Despite a wealth of clinical and preclinical data implicating the serotonin (5-HT) system in fear-related affective disorders, a precise definition of this neuromodulator's role in fear remains elusive. Using convergent anatomical and functional approaches, we interrogate the contribution to fear of basal amygdala (BA) 5-HT inputs from the dorsal raphe nucleus (DRN). We show the DRN→BA 5-HT pathway is engaged during fear memory formation and retrieval, and activity of these projections facilitates fear and impairs extinction. The DRN→BA 5-HT pathway amplifies fear-associated BA neuronal firing and theta power and phase-locking. Although fear recruits 5-HT and VGluT3 co-expressing DRN neurons, the fear-potentiating influence of the DRN→BA 5-HT pathway requires signaling at BA 5-HT1A/2A receptors. Input-output mapping illustrates how the DRN→BA 5-HT pathway is anatomically distinct and connected with other brain regions that mediate fear. These findings reveal how a discrete 5-HT circuit orchestrates a broader neural network to calibrate aversive memory.

Keywords: 5-HT; basal amygdala; dorsal raphe nucleus; fear conditioning; fear extinction; nucleus accumbens; serotonin.

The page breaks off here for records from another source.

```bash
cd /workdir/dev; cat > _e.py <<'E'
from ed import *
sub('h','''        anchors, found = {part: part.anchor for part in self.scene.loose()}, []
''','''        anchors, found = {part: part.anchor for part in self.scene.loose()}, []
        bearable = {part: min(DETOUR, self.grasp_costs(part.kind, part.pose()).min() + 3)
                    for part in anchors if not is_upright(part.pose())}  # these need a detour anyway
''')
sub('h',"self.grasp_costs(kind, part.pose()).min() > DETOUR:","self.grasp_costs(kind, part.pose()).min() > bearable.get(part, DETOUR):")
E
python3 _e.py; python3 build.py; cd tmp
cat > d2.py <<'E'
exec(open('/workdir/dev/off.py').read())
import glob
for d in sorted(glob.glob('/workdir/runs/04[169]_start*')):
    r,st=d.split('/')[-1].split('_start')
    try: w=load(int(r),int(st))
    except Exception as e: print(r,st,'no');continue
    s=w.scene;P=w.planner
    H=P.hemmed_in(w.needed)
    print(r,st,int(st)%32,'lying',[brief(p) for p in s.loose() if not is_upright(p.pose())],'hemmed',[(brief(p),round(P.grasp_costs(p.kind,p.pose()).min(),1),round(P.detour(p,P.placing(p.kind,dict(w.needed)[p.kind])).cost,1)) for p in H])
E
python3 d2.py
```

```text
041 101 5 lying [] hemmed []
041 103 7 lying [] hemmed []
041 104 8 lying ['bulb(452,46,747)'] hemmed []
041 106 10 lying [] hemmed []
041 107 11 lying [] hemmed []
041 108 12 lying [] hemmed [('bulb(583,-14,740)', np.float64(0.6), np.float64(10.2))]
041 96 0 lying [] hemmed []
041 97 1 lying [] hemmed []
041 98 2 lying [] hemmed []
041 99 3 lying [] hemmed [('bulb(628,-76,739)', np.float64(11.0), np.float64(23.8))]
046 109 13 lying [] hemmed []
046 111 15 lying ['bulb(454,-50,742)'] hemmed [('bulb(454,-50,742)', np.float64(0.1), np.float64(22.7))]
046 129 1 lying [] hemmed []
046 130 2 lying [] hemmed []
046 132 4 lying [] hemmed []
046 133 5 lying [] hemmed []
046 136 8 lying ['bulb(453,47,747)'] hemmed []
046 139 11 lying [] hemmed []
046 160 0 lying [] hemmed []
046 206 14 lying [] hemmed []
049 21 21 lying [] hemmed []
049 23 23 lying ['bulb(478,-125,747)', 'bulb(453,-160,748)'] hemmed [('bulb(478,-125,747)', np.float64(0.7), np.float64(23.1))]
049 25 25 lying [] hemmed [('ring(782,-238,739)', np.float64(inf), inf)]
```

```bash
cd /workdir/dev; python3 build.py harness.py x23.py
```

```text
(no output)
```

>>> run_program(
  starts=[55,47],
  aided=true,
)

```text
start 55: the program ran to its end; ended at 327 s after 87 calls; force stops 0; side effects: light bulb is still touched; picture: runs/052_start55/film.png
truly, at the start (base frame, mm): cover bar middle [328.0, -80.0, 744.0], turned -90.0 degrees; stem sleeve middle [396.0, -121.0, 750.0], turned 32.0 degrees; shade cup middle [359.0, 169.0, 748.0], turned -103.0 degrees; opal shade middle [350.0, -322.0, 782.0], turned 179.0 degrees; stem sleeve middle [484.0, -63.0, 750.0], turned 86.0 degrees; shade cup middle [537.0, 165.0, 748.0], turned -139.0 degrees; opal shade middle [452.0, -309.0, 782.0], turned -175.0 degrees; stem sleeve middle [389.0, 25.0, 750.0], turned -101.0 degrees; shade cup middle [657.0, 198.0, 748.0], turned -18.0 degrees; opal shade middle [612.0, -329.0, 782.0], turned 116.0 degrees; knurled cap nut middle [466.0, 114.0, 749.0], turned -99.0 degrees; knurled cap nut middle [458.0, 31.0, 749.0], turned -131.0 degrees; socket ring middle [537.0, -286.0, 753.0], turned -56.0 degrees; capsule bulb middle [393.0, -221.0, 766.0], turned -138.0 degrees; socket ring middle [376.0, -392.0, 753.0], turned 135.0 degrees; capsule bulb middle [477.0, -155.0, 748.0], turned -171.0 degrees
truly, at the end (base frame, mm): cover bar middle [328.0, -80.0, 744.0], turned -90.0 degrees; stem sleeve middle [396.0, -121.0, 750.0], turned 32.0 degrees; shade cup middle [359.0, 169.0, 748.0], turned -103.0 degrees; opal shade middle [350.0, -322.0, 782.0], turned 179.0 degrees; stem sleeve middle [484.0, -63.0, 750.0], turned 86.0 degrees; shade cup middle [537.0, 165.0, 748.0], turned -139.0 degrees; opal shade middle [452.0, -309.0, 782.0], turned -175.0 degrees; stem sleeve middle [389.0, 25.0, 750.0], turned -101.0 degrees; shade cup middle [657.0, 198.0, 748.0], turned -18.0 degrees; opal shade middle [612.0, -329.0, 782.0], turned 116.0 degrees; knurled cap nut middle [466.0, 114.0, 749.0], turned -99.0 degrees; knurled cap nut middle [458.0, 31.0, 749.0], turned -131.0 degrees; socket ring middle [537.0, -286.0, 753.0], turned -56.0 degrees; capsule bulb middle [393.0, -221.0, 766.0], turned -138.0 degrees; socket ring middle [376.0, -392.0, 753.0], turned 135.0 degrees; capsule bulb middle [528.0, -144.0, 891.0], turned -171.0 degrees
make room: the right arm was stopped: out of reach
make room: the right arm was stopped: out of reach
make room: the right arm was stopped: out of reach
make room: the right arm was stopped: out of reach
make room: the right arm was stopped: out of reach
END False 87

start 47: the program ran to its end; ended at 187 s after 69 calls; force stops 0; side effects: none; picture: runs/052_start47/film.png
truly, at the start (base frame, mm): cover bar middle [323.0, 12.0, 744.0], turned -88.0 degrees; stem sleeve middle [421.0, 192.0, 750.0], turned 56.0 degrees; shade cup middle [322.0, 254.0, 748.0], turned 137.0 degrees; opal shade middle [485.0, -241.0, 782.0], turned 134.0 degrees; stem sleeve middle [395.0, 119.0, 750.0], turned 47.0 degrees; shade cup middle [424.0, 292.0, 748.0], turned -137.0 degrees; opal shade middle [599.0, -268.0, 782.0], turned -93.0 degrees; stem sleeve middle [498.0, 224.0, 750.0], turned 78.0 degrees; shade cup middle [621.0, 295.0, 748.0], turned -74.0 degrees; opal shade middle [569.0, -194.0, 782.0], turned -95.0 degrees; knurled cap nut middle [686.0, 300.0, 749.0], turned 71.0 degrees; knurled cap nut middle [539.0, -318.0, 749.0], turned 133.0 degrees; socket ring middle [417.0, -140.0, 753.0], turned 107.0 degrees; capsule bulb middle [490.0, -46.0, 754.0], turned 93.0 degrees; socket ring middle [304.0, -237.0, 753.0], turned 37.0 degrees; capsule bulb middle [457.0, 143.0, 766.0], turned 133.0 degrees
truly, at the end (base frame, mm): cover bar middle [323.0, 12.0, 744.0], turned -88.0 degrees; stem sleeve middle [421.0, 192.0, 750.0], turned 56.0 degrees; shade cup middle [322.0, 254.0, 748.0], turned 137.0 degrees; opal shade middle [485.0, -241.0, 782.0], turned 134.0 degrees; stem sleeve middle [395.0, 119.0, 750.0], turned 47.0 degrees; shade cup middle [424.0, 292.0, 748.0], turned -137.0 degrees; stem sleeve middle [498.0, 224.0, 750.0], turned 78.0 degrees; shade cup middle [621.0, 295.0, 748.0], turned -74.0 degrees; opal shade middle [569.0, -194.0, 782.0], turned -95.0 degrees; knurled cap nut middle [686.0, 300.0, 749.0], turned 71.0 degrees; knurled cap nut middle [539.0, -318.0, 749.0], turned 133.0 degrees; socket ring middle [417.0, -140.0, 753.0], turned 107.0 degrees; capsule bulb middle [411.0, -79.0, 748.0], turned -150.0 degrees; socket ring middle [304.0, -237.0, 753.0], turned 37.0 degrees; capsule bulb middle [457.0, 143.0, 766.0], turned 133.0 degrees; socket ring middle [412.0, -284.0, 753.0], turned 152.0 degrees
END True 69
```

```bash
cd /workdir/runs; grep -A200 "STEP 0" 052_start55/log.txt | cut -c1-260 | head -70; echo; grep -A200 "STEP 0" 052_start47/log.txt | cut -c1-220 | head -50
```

Figure 1.. DRN→BA 5-HT pathway activity tracks fear acquisition, expression, and extinction

(A-C) Cre-dependent fluorescent synaptophysin injection into DRN of 5-HTT-Cre mice (A). Fluorescent synaptophysin expression in DRN (B). Scale bar=500 μm. Fluorescent synaptophysin expression in DRN 5-HT projections in BA (C). Scale bar=500 μm. (D-G) Overlap of GCaMP6(m) expression and 5-HT immunoreactivity in DRN (D). Scale bar=50 μm. Cre-dependent GCaMP6 injection into DRN and unilateral optical fibre implantation into BA of 5-HTT-Cre mice (E). GCaMP6 expression in DRN (F). Scale bar=500 μm. GCaMP6 expression in DRN 5-HT projections in BA (G). Dashed red lines=optical fibre tract. Scale bar=500 μm. (H) Top: Behavioural task. Bottom: Freezing in DRN GCaMP6-injected and BA optical fibre-implanted 5-HTT-Cre mice (n=8 mice). (I and K) DRN→BA 5-HT pathway activity increased during FC (n=7 mice) (I) and temporarily rose during FE (n=5 mice) (K). Traces show mean±SEM of z-scored dF/F GCaMP fluorescence. Dashed lines at ±1.96 demarcate statistically significant change from baseline (2-tailed, α=0.05). (J and L) DRN→BA 5-HT activity increased during FC CSs (n=7 mice) (J) and decreased during FE (n=5 mice) (L). Data are mean±SEM of AUC of activity traces from (I) and (K). (M) Representative traces showing a rise in DRN→BA 5-HT activity preceding a freezing event early in FE, but not during the lack of freezing early in FC. Traces show dF/F GCaMP fluorescence. (N) Representative traces showing changes in motion (magenta) and dF/F GCaMP fluorescence (black) during pre-FC baseline. (O-Q) DRN→BA 5-HT pathway activity during FC correlated with freezing behaviour during FE (n=5 mice) (O). DRN→BA 5-HT pathway activity during FE correlated with freezing behaviour during ER (n=5 mice) (P). DRN→BA 5-HT pathway activity correlated with freezing behaviour during ER (n=8 mice) (Q). AUC—area under the curve, BL—baseline. *p<0.05, ***p<0.001. See also Figures S1, S2.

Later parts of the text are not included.